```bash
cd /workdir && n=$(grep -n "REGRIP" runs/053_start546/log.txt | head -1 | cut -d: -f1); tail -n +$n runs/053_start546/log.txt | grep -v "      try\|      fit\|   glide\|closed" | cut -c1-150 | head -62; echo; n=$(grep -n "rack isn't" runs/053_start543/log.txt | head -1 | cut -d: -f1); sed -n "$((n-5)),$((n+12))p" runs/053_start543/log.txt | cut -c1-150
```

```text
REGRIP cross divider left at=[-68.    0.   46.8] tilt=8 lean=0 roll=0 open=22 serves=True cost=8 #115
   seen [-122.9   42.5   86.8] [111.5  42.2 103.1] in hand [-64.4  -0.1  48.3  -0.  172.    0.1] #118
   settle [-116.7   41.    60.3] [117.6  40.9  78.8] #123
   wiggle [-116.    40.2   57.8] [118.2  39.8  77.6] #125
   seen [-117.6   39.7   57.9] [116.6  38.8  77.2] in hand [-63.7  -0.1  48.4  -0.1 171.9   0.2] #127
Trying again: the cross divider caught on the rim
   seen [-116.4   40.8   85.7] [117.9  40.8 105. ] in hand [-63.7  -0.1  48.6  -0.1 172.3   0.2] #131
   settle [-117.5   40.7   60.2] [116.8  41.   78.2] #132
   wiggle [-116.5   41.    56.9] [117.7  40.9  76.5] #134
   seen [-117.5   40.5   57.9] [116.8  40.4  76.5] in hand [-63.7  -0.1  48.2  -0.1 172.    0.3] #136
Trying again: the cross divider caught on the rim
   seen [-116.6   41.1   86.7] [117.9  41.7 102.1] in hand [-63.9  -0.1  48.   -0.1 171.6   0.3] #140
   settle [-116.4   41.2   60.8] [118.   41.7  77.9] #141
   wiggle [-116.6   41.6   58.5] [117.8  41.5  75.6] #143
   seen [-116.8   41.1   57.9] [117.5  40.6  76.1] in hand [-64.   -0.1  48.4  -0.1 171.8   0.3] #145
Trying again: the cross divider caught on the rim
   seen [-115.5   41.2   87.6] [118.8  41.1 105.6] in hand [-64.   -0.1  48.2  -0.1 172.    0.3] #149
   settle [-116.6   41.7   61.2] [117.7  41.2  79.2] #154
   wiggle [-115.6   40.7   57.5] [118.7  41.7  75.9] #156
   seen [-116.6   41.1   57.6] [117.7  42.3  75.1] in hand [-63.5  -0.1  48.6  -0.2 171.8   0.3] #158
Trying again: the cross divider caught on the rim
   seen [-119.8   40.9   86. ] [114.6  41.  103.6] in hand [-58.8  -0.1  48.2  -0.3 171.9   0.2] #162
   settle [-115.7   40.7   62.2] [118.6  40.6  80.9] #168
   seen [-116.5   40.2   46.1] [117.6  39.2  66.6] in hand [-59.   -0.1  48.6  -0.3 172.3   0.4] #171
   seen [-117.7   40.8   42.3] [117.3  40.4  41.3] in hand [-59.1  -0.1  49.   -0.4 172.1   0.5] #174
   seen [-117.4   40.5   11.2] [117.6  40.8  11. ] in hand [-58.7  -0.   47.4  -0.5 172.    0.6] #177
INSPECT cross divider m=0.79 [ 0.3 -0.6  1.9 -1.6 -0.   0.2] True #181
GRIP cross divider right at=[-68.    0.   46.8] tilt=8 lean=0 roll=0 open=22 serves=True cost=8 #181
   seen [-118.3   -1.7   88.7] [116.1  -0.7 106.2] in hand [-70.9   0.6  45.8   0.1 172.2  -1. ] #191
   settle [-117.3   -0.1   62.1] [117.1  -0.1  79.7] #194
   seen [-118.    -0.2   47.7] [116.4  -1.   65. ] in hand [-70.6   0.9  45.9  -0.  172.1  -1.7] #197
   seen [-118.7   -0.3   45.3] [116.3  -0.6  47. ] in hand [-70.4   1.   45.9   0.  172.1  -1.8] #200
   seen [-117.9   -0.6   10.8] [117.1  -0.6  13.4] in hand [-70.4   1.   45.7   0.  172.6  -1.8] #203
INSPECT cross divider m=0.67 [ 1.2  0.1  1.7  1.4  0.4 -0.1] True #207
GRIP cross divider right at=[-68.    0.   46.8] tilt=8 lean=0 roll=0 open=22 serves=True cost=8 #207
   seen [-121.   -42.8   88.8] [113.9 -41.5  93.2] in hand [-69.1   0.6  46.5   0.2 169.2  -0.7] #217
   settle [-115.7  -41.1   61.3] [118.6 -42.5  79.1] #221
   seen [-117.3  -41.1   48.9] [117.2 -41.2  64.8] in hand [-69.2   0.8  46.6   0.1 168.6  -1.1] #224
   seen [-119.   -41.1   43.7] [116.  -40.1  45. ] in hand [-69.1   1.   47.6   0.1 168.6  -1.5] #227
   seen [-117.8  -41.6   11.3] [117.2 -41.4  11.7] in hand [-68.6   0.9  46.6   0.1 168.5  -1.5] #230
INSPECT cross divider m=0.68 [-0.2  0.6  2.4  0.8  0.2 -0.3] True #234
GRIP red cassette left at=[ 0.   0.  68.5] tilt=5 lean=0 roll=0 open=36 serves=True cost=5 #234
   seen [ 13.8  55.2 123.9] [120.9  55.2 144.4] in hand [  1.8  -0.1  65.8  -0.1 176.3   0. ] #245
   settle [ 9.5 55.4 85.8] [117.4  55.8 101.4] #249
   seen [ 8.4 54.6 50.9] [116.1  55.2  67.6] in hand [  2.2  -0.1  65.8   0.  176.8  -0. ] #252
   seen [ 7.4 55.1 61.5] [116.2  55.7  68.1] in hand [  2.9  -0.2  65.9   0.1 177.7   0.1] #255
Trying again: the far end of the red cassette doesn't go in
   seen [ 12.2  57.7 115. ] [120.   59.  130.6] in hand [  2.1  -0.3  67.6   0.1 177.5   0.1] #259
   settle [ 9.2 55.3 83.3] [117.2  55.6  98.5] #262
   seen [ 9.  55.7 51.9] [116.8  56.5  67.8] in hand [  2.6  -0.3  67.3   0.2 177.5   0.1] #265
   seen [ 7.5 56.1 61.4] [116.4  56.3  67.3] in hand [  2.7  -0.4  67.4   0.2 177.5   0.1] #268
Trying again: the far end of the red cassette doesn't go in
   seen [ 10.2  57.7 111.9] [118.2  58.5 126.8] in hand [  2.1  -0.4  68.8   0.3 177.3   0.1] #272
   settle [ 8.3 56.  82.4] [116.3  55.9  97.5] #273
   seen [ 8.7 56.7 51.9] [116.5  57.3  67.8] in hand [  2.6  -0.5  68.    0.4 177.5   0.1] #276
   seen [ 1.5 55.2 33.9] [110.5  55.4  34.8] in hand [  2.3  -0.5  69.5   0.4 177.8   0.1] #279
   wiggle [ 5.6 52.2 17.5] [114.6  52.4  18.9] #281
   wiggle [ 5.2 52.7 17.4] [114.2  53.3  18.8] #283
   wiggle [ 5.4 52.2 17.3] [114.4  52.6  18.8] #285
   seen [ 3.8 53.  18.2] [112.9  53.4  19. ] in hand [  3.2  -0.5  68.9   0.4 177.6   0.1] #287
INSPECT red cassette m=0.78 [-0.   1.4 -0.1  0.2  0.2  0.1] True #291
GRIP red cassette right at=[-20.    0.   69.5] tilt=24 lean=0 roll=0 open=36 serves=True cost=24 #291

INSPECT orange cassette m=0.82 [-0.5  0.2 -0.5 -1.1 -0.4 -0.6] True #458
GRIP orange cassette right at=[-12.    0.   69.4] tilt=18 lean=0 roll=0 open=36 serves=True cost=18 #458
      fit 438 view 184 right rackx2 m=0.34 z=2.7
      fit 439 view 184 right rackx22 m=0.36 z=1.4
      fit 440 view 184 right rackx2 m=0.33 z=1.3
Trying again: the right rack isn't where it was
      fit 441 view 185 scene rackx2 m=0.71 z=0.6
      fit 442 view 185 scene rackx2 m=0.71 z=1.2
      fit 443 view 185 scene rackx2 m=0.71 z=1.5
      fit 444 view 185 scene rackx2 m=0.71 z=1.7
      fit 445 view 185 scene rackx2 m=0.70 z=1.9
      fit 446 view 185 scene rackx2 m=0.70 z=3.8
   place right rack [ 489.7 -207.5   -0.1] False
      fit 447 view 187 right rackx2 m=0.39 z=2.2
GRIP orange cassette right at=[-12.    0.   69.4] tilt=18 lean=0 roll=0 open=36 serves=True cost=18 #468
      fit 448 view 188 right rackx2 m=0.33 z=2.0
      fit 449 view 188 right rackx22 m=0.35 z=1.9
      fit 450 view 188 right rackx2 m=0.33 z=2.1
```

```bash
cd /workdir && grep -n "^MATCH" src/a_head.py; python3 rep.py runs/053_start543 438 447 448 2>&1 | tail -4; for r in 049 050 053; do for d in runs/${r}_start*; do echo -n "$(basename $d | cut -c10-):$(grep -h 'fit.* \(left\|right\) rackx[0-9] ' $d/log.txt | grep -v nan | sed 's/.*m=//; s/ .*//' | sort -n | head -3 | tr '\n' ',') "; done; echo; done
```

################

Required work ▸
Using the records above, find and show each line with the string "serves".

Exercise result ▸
REGRIP cross divider left at=[-68.    0.   46.8] tilt=8 lean=0 roll=0 open=22 serves=True cost=8 #115
GRIP cross divider right at=[-68.    0.   46.8] tilt=8 lean=0 roll=0 open=22 serves=True cost=8 #181
GRIP cross divider right at=[-68.    0.   46.8] tilt=8 lean=0 roll=0 open=22 serves=True cost=8 #207
GRIP red cassette left at=[ 0.   0.  68.5] tilt=5 lean=0 roll=0 open=36 serves=True cost=5 #234
GRIP red cassette right at=[-20.    0.   69.5] tilt=24 lean=0 roll=0 open=36 serves=True cost=24 #291
GRIP orange cassette right at=[-12.    0.   69.4] tilt=18 lean=0 roll=0 open=36 serves=True cost=18 #458
GRIP orange cassette right at=[-12.    0.   69.4] tilt=18 lean=0 roll=0 open=36 serves=True cost=18 #468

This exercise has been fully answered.